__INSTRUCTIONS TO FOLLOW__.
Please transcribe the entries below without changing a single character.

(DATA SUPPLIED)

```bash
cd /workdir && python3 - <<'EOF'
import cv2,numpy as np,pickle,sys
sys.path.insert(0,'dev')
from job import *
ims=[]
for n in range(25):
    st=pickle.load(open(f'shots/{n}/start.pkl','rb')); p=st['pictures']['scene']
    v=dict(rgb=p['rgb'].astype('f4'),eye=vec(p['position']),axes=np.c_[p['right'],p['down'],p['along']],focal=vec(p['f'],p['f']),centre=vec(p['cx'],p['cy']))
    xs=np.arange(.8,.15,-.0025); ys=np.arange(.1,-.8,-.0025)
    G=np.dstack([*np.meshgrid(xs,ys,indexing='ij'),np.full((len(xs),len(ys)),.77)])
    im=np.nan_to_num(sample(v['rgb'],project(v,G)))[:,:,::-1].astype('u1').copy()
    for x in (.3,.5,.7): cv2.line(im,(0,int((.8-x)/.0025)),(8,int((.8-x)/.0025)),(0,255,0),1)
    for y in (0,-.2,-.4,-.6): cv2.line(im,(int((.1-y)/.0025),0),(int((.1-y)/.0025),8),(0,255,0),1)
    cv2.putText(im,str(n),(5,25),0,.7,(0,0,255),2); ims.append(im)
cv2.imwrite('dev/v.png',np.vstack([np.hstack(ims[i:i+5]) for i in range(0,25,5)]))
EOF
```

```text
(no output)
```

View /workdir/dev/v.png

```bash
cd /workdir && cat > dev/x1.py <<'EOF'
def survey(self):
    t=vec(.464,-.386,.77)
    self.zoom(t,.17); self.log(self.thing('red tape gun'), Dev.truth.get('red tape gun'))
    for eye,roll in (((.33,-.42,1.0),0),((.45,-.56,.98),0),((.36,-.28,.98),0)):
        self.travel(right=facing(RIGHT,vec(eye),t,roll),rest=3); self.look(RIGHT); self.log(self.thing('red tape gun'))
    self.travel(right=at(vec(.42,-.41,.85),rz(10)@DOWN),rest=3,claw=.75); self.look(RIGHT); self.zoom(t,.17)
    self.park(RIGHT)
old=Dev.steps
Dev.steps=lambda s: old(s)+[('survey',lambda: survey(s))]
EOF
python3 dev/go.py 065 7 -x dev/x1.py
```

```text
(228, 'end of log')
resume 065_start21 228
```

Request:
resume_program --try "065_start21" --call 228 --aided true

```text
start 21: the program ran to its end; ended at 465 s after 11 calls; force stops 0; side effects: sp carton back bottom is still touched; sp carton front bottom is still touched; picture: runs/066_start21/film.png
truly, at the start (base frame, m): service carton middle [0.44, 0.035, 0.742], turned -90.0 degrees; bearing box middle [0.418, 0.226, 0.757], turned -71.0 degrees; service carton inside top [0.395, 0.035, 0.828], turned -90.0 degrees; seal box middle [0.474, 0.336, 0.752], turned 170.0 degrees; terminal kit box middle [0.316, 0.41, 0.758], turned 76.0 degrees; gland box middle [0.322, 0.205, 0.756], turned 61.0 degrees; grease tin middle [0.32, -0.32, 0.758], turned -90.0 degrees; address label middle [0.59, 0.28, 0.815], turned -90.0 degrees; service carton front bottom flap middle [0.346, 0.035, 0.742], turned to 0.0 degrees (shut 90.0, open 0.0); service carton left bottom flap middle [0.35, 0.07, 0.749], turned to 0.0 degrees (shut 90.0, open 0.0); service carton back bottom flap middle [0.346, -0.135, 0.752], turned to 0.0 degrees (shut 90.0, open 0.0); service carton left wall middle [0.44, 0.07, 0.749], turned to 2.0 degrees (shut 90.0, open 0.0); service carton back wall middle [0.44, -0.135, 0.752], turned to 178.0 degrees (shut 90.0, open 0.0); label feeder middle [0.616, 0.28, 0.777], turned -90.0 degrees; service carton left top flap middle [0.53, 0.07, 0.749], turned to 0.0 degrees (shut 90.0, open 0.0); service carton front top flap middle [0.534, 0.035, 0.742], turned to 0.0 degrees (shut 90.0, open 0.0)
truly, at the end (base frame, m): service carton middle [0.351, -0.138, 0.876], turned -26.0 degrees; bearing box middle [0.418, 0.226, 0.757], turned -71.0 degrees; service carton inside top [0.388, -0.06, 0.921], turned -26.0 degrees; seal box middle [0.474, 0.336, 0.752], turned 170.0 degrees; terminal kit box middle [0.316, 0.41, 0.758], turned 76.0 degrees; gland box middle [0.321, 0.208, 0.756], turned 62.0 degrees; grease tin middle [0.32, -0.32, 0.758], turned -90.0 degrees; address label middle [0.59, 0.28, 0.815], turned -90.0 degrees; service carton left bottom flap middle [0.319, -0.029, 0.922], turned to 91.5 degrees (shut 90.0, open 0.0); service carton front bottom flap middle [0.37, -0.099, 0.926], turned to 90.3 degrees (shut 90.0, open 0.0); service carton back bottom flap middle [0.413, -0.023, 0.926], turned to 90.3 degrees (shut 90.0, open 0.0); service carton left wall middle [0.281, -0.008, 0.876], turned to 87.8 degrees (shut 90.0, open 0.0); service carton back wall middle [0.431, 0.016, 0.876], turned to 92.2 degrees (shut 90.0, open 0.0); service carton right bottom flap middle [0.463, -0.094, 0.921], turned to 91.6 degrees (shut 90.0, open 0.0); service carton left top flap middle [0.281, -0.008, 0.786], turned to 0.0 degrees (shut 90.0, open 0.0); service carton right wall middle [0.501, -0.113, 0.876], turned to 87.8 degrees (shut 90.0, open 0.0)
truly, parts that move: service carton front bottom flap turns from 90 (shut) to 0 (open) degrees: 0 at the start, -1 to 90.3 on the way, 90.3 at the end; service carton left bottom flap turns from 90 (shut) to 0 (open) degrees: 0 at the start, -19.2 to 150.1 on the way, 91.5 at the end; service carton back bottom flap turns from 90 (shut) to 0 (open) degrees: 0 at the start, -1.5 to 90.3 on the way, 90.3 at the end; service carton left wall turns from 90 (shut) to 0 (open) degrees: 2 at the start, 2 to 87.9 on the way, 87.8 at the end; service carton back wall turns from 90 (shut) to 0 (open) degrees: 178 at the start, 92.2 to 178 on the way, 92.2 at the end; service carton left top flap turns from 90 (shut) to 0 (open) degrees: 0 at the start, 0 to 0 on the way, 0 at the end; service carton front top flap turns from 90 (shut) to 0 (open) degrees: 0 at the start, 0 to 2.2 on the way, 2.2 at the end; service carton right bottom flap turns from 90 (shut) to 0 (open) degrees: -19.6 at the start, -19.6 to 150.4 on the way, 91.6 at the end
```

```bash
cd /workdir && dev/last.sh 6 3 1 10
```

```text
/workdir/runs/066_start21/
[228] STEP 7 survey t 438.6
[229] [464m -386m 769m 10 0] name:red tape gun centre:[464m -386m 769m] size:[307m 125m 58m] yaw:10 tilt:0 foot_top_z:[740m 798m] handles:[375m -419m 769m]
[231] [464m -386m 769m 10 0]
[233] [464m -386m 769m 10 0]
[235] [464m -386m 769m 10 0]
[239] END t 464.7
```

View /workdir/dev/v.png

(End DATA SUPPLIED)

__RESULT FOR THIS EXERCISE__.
```bash
cd /workdir && python3 - <<'EOF'
import cv2,numpy as np,pickle,sys
sys.path.insert(0,'dev')
from job import *
ims=[]
for n in range(25):
    st=pickle.load(open(f'shots/{n}/start.pkl','rb')); p=st['pictures']['scene']
    v=dict(rgb=p['rgb'].astype('f4'),eye=vec(p['position']),axes=np.c_[p['right'],p['down'],p['along']],focal=vec(p['f'],p['f']),centre=vec(p['cx'],p['cy']))
    xs=np.arange(.8,.15,-.0025); ys=np.arange(.1,-.8,-.0025)
    G=np.dstack([*np.meshgrid(xs,ys,indexing='ij'),np.full((len(xs),len(ys)),.77)])
    im=np.nan_to_num(sample(v['rgb'],project(v,G)))[:,:,::-1].astype('u1').copy()
    for x in (.3,.5,.7): cv2.line(im,(0,int((.8-x)/.0025)),(8,int((.8-x)/.0025)),(0,255,0),1)
    for y in (0,-.2,-.4,-.6): cv2.line(im,(int((.1-y)/.0025),0),(int((.1-y)/.0025),8),(0,255,0),1)
    cv2.putText(im,str(n),(5,25),0,.7,(0,0,255),2); ims.append(im)
cv2.imwrite('dev/v.png',np.vstack([np.hstack(ims[i:i+5]) for i in range(0,25,5)]))
EOF
```

```text
(no output)
```

View /workdir/dev/v.png

```bash
cd /workdir && cat > dev/x1.py <<'EOF'
def survey(self):
    t=vec(.464,-.386,.77)
    self.zoom(t,.17); self.log(self.thing('red tape gun'), Dev.truth.get('red tape gun'))
    for eye,roll in (((.33,-.42,1.0),0),((.45,-.56,.98),0),((.36,-.28,.98),0)):
        self.travel(right=facing(RIGHT,vec(eye),t,roll),rest=3); self.look(RIGHT); self.log(self.thing('red tape gun'))
    self.travel(right=at(vec(.42,-.41,.85),rz(10)@DOWN),rest=3,claw=.75); self.look(RIGHT); self.zoom(t,.17)
    self.park(RIGHT)
old=Dev.steps
Dev.steps=lambda s: old(s)+[('survey',lambda: survey(s))]
EOF
python3 dev/go.py 065 7 -x dev/x1.py
```

```text
(228, 'end of log')
resume 065_start21 228
```

Request:
resume_program --try "065_start21" --call 228 --aided true

```text
start 21: the program ran to its end; ended at 465 s after 11 calls; force stops 0; side effects: sp carton back bottom is still touched; sp carton front bottom is still touched; picture: runs/066_start21/film.png
truly, at the start (base frame, m): service carton middle [0.44, 0.035, 0.742], turned -90.0 degrees; bearing box middle [0.418, 0.226, 0.757], turned -71.0 degrees; service carton inside top [0.395, 0.035, 0.828], turned -90.0 degrees; seal box middle [0.474, 0.336, 0.752], turned 170.0 degrees; terminal kit box middle [0.316, 0.41, 0.758], turned 76.0 degrees; gland box middle [0.322, 0.205, 0.756], turned 61.0 degrees; grease tin middle [0.32, -0.32, 0.758], turned -90.0 degrees; address label middle [0.59, 0.28, 0.815], turned -90.0 degrees; service carton front bottom flap middle [0.346, 0.035, 0.742], turned to 0.0 degrees (shut 90.0, open 0.0); service carton left bottom flap middle [0.35, 0.07, 0.749], turned to 0.0 degrees (shut 90.0, open 0.0); service carton back bottom flap middle [0.346, -0.135, 0.752], turned to 0.0 degrees (shut 90.0, open 0.0); service carton left wall middle [0.44, 0.07, 0.749], turned to 2.0 degrees (shut 90.0, open 0.0); service carton back wall middle [0.44, -0.135, 0.752], turned to 178.0 degrees (shut 90.0, open 0.0); label feeder middle [0.616, 0.28, 0.777], turned -90.0 degrees; service carton left top flap middle [0.53, 0.07, 0.749], turned to 0.0 degrees (shut 90.0, open 0.0); service carton front top flap middle [0.534, 0.035, 0.742], turned to 0.0 degrees (shut 90.0, open 0.0)
truly, at the end (base frame, m): service carton middle [0.351, -0.138, 0.876], turned -26.0 degrees; bearing box middle [0.418, 0.226, 0.757], turned -71.0 degrees; service carton inside top [0.388, -0.06, 0.921], turned -26.0 degrees; seal box middle [0.474, 0.336, 0.752], turned 170.0 degrees; terminal kit box middle [0.316, 0.41, 0.758], turned 76.0 degrees; gland box middle [0.321, 0.208, 0.756], turned 62.0 degrees; grease tin middle [0.32, -0.32, 0.758], turned -90.0 degrees; address label middle [0.59, 0.28, 0.815], turned -90.0 degrees; service carton left bottom flap middle [0.319, -0.029, 0.922], turned to 91.5 degrees (shut 90.0, open 0.0); service carton front bottom flap middle [0.37, -0.099, 0.926], turned to 90.3 degrees (shut 90.0, open 0.0); service carton back bottom flap middle [0.413, -0.023, 0.926], turned to 90.3 degrees (shut 90.0, open 0.0); service carton left wall middle [0.281, -0.008, 0.876], turned to 87.8 degrees (shut 90.0, open 0.0); service carton back wall middle [0.431, 0.016, 0.876], turned to 92.2 degrees (shut 90.0, open 0.0); service carton right bottom flap middle [0.463, -0.094, 0.921], turned to 91.6 degrees (shut 90.0, open 0.0); service carton left top flap middle [0.281, -0.008, 0.786], turned to 0.0 degrees (shut 90.0, open 0.0); service carton right wall middle [0.501, -0.113, 0.876], turned to 87.8 degrees (shut 90.0, open 0.0)
truly, parts that move: service carton front bottom flap turns from 90 (shut) to 0 (open) degrees: 0 at the start, -1 to 90.3 on the way, 90.3 at the end; service carton left bottom flap turns from 90 (shut) to 0 (open) degrees: 0 at the start, -19.2 to 150.1 on the way, 91.5 at the end; service carton back bottom flap turns from 90 (shut) to 0 (open) degrees: 0 at the start, -1.5 to 90.3 on the way, 90.3 at the end; service carton left wall turns from 90 (shut) to 0 (open) degrees: 2 at the start, 2 to 87.9 on the way, 87.8 at the end; service carton back wall turns from 90 (shut) to 0 (open) degrees: 178 at the start, 92.2 to 178 on the way, 92.2 at the end; service carton left top flap turns from 90 (shut) to 0 (open) degrees: 0 at the start, 0 to 0 on the way, 0 at the end; service carton front top flap turns from 90 (shut) to 0 (open) degrees: 0 at the start, 0 to 2.2 on the way, 2.2 at the end; service carton right bottom flap turns from 90 (shut) to 0 (open) degrees: -19.6 at the start, -19.6 to 150.4 on the way, 91.6 at the end
```

```bash
cd /workdir && dev/last.sh 6 3 1 10
```

```text
/workdir/runs/066_start21/
[228] STEP 7 survey t 438.6
[229] [464m -386m 769m 10 0] name:red tape gun centre:[464m -386m 769m] size:[307m 125m 58m] yaw:10 tilt:0 foot_top_z:[740m 798m] handles:[375m -419m 769m]
[231] [464m -386m 769m 10 0]
[233] [464m -386m 769m 10 0]
[235] [464m -386m 769m 10 0]
[239] END t 464.7
```

View /workdir/dev/v.png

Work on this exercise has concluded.